Female BALB/cOlaHsd mice were purchased from Envigo at 5 weeks of age. Animals were housed in specific pathogen-free individually ventilated cages, at 20–24 °C and 45–65% humidity, kept on a 12 h light/dark cycle from 08:00 to 20:00, with food and water freely available. All animal experiments were performed under project licence P84582234, with UK Home Office approval and local approval by the Oxford University Clinical Medicine Animal Welfare and Ethical Review Body and were carried out in compliance with UK Home Office Guidelines and the Animals Scientific Procedure Act 1986 (amended 2013) and reported in line with the ARRIVE guidelines. Mice were treated topically with either 5% Aldara (Imiquimod) cream (Meda Pharmaceuticals) or Vaseline (Unilever) control on both ears, three times weekly for 8 weeks.

Mouse kidney processing

Snap-frozen mouse kidneys were obtained from 12 female mice randomized to treatment TLR7 agonist or control (unblinded). Treated mice develop lupus-like renal disease with glomerular endocapillary proliferation, which includes proliferation of circulating immune cells that have migrated to the capillary tuft. The 10 μm cryosections from three mice (four slices from a control sample and two and four slices, respectively, from two treated samples) were successfully processed for spatial transcriptomics with Stereo-seq6. Remaining kidney tissue from the above samples was dissociated to single nuclei, partitioned and sequenced to generate snRNA-seq data41, yielding a matched single-nucleus and subcellular spatial transcriptomics dataset. We cluster cells in the snRNA-seq dataset using Seurat19 and annotate cell types according to top marker genes. Initial clustering identified 30 populations, shown in Extended Data Fig. 2, alongside key cell type markers. The spatial data for each sample consist of gene expression readings measured on a grid of 220 nm DNA nanoball spots with a centre-to-centre inter-spot distance of 715 nm. These data are represented by a D-dimensional expression vector (D ≈ 25,000) at each spot. Spatial analysis was restricted to a boundary region defined as the convex hull of high expression spots (Supplementary Methods 2 and Supplementary Fig. 1).

Human tissue

We used the Xenium platform (10x Genomics)17 to generate spatial data from a human kidney IgA nephropathy biopsy core obtained with the assistance of the Oxford Centre for Histopathology Research as an approved project under the Oxford Radcliffe Biobank research tissue bank ethical approval (South Central—Oxford C Research Ethics Committee: 19/C/0193). For snRNA-seq, healthy control kidney tissue was obtained from pre-implantation biopsies in four living donor kidneys through an approved project in the Oxford Transplant Biobank (South Central—Oxford C Research Ethics Committee: 19/SC/0529).
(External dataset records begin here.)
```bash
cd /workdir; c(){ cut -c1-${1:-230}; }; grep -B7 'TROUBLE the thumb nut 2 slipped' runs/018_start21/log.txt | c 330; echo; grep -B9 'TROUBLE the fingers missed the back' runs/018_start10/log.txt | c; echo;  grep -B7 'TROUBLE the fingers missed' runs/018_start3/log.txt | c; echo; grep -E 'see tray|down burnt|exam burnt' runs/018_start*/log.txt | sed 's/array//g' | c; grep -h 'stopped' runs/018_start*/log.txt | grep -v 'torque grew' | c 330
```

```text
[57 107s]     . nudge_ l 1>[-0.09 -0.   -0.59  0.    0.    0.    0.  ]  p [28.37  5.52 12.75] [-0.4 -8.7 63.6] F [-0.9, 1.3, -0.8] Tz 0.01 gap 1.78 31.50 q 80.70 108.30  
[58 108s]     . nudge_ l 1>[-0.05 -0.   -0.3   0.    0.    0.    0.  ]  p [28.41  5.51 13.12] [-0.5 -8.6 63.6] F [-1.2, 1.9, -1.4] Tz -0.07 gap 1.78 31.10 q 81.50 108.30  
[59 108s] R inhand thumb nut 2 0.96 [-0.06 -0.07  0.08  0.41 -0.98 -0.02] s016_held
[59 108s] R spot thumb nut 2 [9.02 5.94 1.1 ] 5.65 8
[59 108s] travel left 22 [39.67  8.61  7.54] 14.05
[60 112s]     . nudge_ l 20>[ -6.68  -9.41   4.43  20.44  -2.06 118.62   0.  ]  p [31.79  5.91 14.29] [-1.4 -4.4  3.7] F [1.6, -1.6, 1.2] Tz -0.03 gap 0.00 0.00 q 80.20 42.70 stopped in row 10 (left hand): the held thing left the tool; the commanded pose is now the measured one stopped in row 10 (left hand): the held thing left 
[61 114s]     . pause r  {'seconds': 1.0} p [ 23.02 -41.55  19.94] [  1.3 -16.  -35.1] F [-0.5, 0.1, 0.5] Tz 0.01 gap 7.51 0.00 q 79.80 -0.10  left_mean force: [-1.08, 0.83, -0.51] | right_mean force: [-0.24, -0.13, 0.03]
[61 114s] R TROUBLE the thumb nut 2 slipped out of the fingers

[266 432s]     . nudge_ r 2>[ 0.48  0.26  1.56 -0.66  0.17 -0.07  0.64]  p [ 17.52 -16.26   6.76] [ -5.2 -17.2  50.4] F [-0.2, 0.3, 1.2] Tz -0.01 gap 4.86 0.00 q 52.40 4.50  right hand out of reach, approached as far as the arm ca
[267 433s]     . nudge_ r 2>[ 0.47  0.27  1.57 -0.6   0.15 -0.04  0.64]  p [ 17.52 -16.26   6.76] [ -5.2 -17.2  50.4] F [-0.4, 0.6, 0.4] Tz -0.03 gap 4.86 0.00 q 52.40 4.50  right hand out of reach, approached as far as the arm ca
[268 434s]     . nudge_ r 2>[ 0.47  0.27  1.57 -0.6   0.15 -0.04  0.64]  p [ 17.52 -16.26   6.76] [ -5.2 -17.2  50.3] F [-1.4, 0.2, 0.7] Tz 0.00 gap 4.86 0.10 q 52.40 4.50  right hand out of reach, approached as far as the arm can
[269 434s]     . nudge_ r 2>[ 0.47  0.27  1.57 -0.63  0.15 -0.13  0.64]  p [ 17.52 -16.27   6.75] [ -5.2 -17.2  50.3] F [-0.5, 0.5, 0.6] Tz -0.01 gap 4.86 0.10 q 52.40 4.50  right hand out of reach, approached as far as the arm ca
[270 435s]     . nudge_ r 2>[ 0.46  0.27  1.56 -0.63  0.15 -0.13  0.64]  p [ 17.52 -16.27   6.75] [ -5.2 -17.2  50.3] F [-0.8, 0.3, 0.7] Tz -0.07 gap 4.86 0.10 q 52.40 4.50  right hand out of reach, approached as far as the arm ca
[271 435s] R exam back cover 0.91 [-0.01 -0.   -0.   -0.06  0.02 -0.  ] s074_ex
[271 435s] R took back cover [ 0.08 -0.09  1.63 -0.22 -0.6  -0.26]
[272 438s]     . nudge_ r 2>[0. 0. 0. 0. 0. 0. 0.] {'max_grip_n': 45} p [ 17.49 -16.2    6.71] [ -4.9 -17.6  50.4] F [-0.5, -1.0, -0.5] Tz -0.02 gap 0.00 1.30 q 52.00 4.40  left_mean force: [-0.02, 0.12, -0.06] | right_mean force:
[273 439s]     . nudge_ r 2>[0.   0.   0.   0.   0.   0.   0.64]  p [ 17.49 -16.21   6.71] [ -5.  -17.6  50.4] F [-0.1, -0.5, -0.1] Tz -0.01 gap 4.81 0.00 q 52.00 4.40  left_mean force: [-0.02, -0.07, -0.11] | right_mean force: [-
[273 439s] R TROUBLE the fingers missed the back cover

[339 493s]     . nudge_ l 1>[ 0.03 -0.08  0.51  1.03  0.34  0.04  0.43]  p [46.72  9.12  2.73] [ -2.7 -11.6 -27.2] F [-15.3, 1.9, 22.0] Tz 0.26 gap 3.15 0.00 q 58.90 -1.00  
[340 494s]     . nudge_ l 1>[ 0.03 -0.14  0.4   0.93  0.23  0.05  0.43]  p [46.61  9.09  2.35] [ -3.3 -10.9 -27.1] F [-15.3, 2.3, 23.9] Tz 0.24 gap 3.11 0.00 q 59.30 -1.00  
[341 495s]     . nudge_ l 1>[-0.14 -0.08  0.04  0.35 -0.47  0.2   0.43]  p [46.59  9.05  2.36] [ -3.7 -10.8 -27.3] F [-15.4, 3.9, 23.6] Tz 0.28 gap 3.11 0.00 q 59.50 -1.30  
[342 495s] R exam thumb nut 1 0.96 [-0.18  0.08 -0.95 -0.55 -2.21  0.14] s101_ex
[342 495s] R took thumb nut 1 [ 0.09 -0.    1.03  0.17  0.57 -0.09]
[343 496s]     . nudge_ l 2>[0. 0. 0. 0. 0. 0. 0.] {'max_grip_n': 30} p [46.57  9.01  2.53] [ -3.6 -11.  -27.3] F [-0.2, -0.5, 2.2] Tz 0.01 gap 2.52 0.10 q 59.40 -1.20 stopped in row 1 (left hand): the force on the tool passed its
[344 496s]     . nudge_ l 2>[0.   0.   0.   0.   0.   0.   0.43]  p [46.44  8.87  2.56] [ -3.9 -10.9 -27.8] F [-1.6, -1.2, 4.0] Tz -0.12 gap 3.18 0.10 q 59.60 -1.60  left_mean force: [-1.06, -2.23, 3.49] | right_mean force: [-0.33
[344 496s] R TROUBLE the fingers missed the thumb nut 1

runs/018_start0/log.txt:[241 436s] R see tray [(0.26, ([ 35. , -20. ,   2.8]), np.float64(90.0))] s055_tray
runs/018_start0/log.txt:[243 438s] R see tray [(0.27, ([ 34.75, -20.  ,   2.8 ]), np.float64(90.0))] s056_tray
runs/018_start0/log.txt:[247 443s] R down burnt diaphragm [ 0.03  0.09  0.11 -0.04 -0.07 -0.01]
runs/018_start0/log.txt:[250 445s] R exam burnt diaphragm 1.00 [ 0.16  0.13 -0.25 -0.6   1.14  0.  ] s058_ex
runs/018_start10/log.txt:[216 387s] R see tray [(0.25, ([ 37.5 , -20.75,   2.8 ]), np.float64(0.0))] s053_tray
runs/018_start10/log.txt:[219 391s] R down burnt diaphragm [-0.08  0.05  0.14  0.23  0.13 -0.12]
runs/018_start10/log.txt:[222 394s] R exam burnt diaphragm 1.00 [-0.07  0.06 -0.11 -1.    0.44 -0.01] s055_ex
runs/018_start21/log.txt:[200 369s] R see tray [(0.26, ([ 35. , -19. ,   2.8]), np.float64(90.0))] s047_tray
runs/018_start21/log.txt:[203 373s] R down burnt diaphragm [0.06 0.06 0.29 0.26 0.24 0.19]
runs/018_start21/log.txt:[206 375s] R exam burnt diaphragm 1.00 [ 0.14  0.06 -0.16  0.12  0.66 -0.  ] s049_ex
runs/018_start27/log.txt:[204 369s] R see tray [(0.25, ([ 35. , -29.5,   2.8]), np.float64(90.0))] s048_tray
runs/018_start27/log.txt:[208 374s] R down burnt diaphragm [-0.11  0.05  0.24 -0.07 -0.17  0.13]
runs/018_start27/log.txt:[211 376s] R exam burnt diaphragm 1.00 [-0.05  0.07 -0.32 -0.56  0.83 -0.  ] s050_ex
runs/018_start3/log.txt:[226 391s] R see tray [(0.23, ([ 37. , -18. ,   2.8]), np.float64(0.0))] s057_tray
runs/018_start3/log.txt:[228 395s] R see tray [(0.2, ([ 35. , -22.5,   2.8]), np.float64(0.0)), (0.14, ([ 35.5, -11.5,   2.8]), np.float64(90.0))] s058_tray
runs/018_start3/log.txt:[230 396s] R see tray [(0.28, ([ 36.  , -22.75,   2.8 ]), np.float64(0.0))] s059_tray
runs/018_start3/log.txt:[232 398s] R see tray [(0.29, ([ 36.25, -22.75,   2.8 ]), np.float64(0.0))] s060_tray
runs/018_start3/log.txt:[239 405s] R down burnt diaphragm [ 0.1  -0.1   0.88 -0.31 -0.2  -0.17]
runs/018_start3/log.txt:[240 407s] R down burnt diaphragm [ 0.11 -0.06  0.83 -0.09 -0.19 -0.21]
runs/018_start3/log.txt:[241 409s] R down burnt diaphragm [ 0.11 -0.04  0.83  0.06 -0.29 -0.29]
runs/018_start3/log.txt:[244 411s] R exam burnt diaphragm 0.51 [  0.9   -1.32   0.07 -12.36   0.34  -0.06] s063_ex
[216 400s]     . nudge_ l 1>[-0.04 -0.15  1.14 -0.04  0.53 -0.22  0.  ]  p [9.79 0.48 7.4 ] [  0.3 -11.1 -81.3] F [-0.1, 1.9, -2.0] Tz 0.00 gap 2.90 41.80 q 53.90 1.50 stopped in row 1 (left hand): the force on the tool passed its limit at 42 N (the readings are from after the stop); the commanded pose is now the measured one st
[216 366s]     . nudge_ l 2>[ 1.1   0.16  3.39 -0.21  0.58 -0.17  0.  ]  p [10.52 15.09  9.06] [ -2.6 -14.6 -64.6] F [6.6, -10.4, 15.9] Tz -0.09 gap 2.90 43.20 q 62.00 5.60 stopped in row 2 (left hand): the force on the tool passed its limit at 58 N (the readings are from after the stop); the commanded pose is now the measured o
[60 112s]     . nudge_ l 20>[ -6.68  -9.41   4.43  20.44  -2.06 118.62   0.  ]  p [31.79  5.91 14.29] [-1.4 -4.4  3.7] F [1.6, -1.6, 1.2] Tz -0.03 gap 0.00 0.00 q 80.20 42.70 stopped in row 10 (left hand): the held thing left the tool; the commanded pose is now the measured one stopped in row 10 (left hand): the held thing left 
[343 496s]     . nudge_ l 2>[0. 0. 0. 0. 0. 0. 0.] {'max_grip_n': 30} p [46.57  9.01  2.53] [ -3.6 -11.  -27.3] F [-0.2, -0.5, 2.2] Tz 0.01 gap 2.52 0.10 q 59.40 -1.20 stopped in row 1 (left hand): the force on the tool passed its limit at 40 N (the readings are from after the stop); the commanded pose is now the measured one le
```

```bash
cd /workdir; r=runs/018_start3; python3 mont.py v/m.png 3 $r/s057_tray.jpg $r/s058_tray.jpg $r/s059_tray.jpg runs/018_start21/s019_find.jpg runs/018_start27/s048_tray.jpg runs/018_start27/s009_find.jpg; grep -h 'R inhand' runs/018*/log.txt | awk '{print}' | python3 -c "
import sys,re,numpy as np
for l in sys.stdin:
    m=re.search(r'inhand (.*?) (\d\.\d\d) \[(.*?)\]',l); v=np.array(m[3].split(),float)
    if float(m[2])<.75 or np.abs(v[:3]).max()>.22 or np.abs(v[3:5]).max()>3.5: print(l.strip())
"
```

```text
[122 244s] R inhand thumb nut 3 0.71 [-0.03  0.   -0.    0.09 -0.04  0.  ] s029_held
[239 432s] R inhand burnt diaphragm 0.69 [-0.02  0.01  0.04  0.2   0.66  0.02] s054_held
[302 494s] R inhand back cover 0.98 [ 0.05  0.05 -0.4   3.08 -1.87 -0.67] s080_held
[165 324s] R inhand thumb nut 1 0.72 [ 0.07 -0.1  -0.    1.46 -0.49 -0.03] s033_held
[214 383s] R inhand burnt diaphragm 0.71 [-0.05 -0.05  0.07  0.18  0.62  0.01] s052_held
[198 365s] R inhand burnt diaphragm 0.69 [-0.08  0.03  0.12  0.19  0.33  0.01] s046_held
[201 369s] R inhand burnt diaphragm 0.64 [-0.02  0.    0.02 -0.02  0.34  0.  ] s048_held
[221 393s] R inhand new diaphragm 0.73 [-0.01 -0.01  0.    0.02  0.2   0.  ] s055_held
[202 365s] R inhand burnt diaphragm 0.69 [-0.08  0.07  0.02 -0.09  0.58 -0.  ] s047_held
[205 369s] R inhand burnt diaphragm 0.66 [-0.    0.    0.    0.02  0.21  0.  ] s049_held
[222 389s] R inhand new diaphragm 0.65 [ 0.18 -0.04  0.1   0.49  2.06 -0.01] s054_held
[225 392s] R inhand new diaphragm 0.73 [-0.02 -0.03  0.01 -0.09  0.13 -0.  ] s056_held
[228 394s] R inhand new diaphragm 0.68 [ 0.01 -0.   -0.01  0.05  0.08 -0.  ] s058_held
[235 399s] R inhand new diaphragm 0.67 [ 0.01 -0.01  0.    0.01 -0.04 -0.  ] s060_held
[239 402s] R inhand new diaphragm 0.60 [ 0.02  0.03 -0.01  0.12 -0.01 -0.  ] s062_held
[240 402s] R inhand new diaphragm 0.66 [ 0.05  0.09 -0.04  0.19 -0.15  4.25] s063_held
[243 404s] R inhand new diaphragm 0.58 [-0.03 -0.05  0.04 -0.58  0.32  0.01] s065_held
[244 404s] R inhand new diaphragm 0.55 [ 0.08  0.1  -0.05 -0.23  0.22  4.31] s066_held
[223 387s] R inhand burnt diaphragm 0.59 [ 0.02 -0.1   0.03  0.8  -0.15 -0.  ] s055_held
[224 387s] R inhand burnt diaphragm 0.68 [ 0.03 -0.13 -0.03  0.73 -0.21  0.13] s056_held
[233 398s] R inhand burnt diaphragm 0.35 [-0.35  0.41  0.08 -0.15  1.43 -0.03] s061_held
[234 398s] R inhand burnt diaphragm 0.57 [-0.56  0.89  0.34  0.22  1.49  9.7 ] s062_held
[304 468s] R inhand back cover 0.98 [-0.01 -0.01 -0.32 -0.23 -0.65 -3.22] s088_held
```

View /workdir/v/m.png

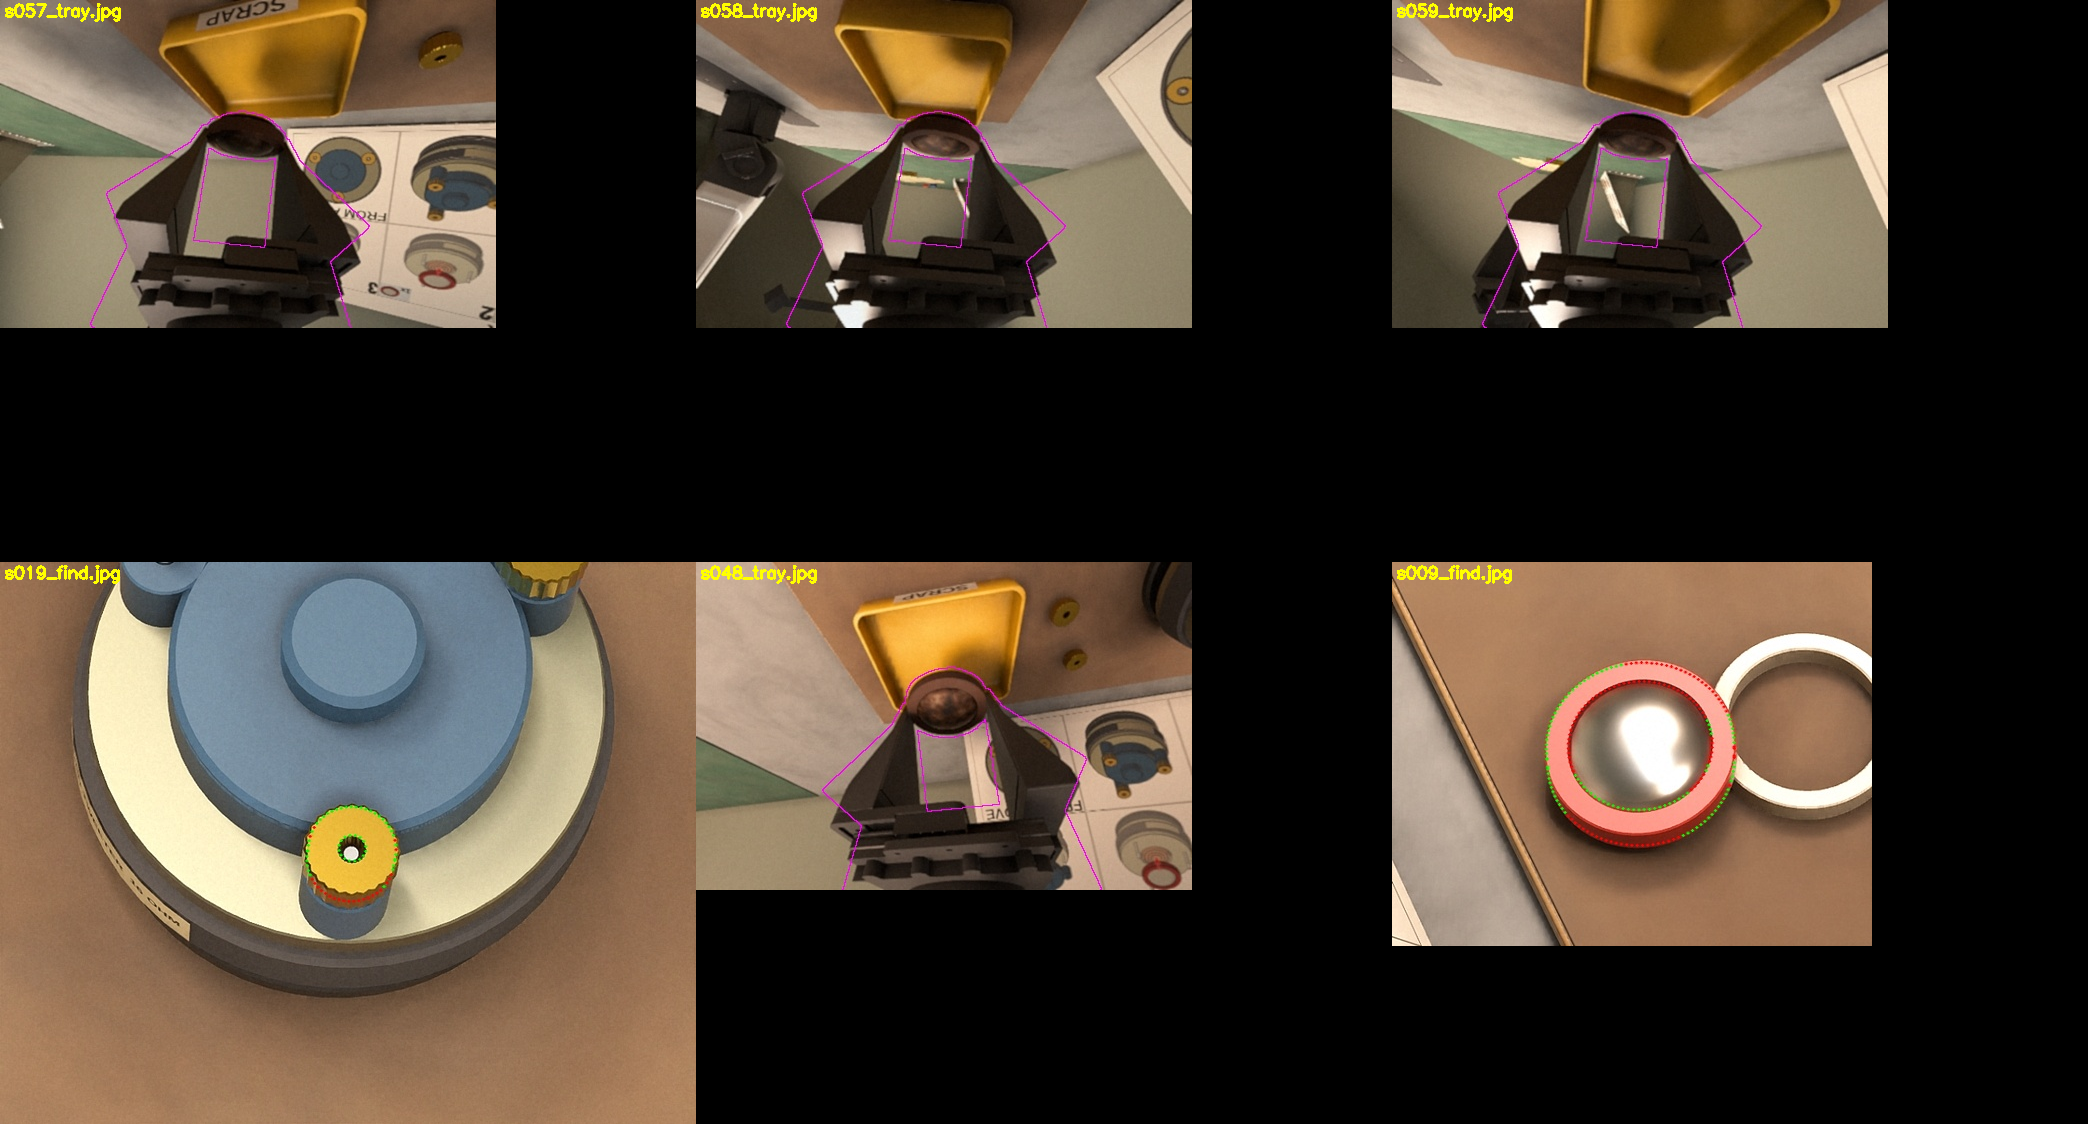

All human samples were obtained with informed patient consent for research. Human tissue experiments were carried out under the University of Oxford Human Tissue Act license 12217.

Mouse brain model

We examined publicly available adult mouse spatial data profiled with Stereo-seq6. To ensure an unbiased comparison, for scRNA-seq integration we used the same reference mouse brain atlas42 as in the original spatial study and trained the TopACT local classifier to identify the PVM1 subcluster. Similar to mouse kidney, we restricted analysis to a boundary region defined as the convex hull of high expression spots. From TopACT spot classifications, we performed a binary dilation and then called PVM cells as connected components of size at least 60 spots. To validate these called cells, we examined the expression level of PVM marker genes (as defined in the same atlas42) in TopACT-predicted PVM cells compared to uniformly sampled background cells.

Spatial RNA-seq

Stereo-seq was performed as previously described6. Capture chips were loaded with DNA nanoballs (DNB) generated by rolling circle amplification of random 25 base pair (bp) oligonucleotides. Single end sequencing (MGI DNBSEQ-Tx) was performed to determine the DNB coordinate identity at each spatial location on the chip, followed by ligation of 22 bp polyT and 10 bp molecular identity oligos to the DNB. The 10 μm kidney tissue sections were cryosectioned from optimal cutting temperature (OCT) embedded frozen blocks and adhered to the chip surface, fixed in methanol, stained with nucleic acid dye (Thermo Fisher Scientific, Q10212) for imaging and incubated at 37 °C with 0.1% pepsin (Sigma, P7000) for 12 min to permeabilize. After permeabilization, we performed reverse transcription and cDNA amplification and the Agilent 2100 was used to check the range of cDNA fragments. The cDNA was interrupted by inhouse Tn5 transposase and amplified and the fragments double-selected. After screening, libraries were subjected to Agilent 2100 quality inspection. Finally, the double-selection libraries were constructed into libraries suitable for the MGI DNBSEQ-Tx sequencing platform through circularization steps and were sequenced to collect data (50 bp for read 1 and 100 bp for read 2).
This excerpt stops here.